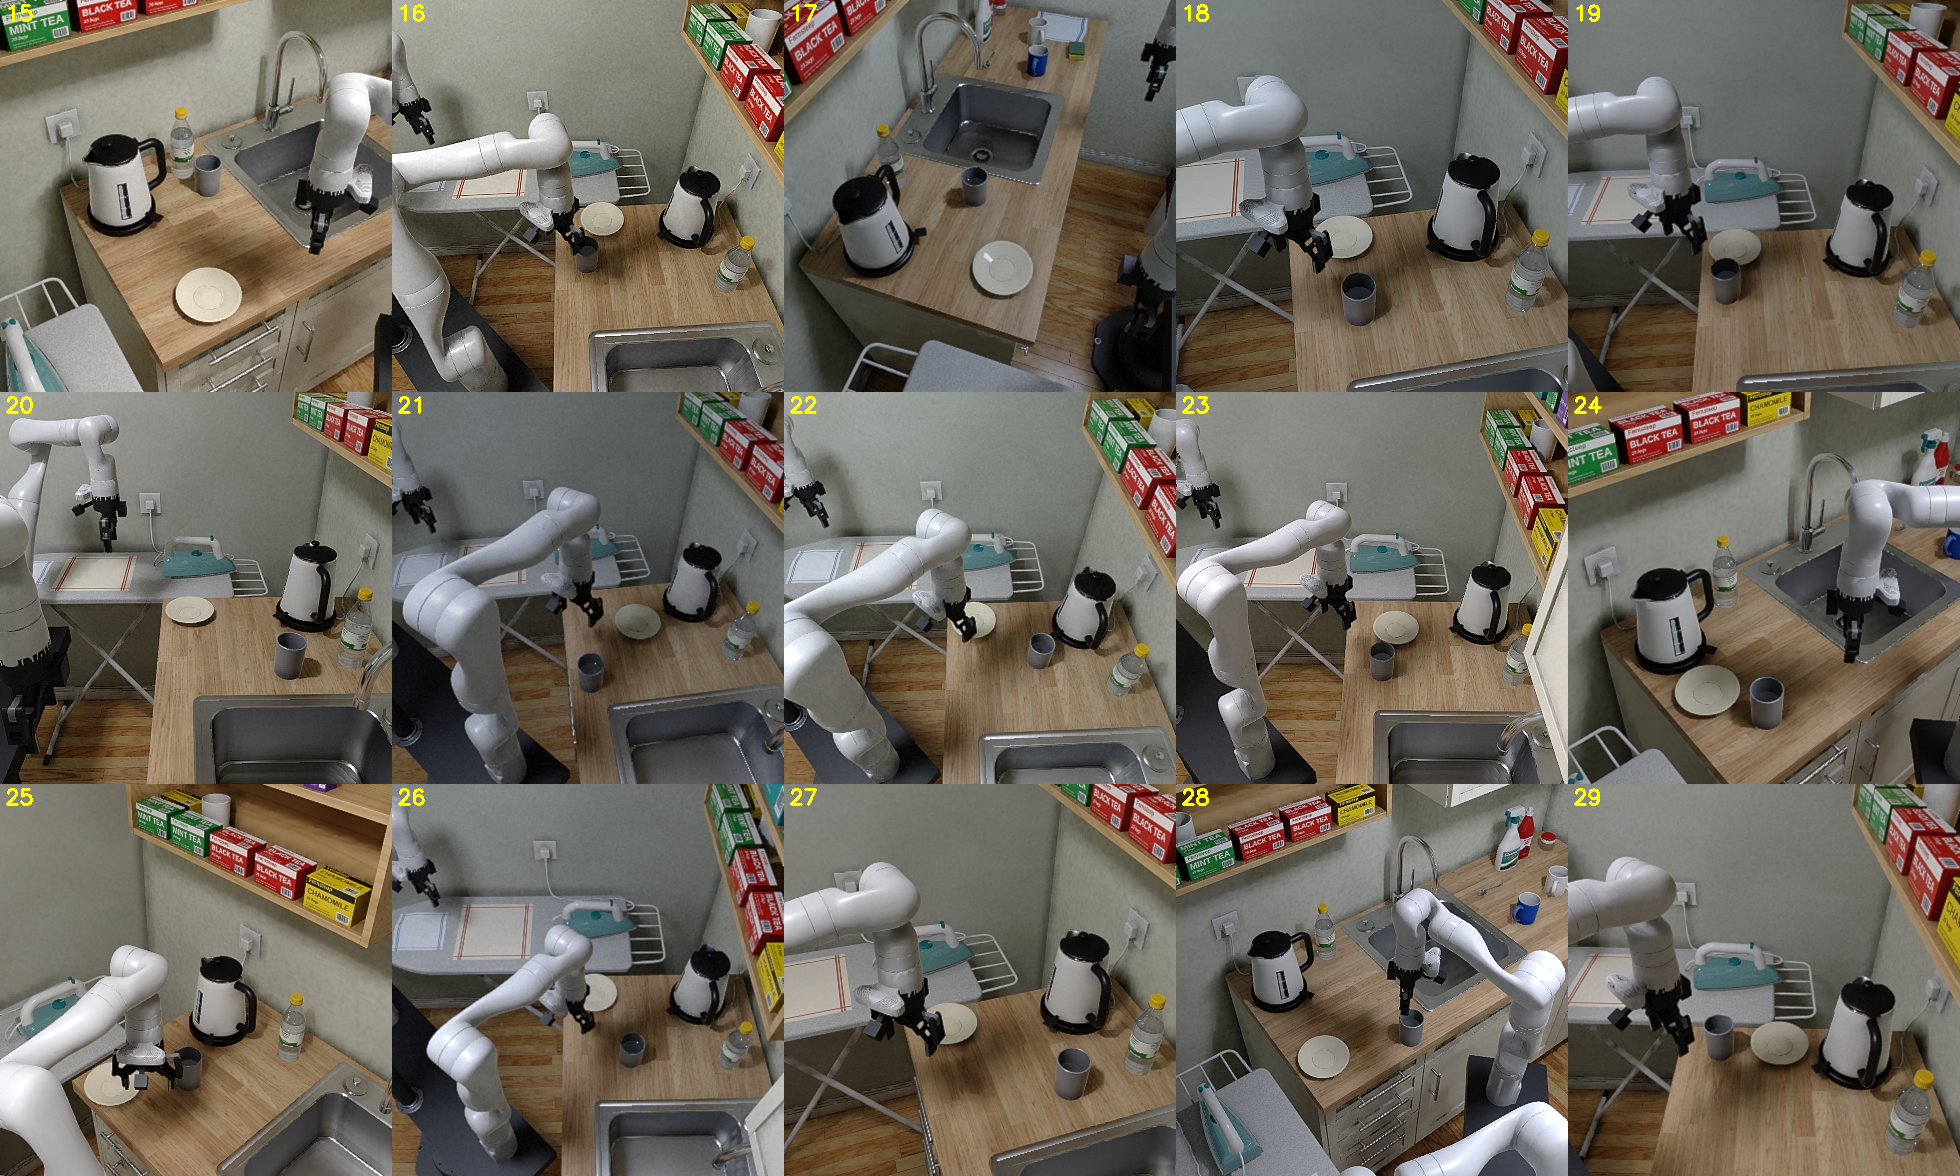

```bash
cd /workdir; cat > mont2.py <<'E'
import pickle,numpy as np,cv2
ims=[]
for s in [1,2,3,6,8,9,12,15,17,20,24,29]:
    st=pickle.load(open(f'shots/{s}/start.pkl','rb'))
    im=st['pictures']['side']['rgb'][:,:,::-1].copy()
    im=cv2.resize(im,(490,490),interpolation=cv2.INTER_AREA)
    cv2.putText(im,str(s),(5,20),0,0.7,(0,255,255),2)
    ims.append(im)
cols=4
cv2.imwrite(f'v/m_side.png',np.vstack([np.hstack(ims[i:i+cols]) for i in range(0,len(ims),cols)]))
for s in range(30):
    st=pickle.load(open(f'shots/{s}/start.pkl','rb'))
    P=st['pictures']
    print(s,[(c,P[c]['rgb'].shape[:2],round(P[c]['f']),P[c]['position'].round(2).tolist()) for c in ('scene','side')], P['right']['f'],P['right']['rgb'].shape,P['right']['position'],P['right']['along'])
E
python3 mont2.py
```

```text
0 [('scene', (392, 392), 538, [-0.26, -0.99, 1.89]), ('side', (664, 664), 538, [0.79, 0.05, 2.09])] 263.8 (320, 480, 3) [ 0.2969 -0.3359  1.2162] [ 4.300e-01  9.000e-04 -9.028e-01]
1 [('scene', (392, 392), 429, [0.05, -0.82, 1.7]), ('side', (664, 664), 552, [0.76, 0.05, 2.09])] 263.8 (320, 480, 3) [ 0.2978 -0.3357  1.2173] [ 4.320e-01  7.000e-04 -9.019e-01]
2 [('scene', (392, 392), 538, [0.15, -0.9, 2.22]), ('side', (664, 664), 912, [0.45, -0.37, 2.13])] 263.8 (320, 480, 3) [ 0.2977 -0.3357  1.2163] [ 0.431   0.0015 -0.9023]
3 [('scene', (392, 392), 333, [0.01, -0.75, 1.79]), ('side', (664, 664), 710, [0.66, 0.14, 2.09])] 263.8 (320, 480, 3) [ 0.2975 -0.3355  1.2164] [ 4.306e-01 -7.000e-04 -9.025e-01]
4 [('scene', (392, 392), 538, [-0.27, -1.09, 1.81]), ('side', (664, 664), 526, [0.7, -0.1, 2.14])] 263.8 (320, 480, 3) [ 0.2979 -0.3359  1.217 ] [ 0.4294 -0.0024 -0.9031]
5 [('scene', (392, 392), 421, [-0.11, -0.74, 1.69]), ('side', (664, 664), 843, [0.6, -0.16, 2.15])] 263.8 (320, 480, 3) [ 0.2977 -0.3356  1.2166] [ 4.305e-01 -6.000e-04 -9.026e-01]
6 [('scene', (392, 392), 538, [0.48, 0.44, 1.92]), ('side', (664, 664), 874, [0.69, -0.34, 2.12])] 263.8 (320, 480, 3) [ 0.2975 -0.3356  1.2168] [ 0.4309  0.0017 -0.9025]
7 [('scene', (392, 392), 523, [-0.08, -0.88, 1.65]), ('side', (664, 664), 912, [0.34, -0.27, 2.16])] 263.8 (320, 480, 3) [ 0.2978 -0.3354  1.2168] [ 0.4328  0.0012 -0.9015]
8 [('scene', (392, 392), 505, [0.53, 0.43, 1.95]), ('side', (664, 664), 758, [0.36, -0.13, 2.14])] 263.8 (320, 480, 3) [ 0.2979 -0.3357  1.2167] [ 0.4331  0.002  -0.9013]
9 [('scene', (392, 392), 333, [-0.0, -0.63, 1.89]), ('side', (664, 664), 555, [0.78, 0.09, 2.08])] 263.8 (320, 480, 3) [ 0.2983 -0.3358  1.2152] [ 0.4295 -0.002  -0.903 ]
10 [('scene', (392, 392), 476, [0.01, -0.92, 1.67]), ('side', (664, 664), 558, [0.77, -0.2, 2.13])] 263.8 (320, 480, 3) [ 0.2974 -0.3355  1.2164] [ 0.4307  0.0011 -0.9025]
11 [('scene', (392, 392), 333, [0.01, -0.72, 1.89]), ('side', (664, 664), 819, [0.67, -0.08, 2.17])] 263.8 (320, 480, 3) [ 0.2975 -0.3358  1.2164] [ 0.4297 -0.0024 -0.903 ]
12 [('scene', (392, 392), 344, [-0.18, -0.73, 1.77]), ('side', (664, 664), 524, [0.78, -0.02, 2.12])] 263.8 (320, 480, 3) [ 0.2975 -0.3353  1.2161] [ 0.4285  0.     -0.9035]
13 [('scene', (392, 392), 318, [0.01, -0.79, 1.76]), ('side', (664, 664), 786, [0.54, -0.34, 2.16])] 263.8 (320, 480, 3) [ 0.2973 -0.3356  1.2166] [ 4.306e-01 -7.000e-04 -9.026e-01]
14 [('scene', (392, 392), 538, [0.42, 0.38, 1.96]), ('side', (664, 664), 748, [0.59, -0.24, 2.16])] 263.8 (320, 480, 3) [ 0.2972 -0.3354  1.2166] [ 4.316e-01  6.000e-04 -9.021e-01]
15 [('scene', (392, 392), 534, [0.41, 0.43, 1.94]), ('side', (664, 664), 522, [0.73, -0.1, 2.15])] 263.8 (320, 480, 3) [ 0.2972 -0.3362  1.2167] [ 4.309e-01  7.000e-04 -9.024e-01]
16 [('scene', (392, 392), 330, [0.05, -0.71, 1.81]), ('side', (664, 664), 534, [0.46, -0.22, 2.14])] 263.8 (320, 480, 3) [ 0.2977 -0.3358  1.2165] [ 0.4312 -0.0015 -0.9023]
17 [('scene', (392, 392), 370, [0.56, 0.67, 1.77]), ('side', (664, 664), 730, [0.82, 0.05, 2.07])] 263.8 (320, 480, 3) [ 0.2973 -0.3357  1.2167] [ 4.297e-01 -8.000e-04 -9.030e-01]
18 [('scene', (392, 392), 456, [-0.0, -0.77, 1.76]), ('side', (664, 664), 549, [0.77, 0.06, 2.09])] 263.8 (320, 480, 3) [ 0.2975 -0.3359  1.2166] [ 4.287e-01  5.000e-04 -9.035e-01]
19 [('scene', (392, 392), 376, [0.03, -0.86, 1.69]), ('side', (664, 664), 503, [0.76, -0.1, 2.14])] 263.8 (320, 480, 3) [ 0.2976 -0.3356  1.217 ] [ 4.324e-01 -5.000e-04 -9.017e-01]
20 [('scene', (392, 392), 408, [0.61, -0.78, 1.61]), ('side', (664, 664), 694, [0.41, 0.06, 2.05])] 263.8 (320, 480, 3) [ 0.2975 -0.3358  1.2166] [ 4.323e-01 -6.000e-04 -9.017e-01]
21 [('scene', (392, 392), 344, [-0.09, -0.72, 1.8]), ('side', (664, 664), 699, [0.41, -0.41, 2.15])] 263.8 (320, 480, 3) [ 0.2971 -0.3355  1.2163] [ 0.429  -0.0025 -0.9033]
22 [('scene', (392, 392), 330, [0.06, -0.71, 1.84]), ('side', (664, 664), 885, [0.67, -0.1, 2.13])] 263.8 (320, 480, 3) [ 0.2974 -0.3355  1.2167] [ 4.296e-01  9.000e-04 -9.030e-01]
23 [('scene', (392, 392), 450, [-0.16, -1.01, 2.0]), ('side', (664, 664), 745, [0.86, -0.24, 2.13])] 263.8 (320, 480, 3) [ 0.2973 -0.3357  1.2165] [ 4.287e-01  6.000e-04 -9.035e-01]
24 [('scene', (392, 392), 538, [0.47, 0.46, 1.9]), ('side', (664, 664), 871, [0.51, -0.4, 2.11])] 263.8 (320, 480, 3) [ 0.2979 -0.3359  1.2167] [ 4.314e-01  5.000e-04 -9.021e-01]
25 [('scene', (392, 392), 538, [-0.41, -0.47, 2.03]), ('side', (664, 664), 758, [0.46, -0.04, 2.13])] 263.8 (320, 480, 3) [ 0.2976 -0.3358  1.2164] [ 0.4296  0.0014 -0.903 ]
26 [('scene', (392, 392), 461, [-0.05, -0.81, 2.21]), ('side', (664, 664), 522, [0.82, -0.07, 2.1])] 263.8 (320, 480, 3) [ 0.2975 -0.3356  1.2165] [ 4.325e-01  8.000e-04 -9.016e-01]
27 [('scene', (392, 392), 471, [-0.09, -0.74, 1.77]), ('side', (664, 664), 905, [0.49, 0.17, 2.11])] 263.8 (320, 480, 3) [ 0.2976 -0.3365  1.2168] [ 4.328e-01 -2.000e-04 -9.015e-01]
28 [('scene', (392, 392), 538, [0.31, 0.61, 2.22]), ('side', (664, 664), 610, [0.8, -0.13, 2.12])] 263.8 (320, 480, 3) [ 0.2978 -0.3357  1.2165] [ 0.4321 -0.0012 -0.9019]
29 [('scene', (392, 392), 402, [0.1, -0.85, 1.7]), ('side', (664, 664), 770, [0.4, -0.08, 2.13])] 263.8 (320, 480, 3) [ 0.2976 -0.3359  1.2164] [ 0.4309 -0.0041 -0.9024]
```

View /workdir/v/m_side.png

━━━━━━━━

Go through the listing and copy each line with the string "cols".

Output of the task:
cols=4
cv2.imwrite(f'v/m_side.png',np.vstack([np.hstack(ims[i:i+cols]) for i in range(0,len(ims),cols)]))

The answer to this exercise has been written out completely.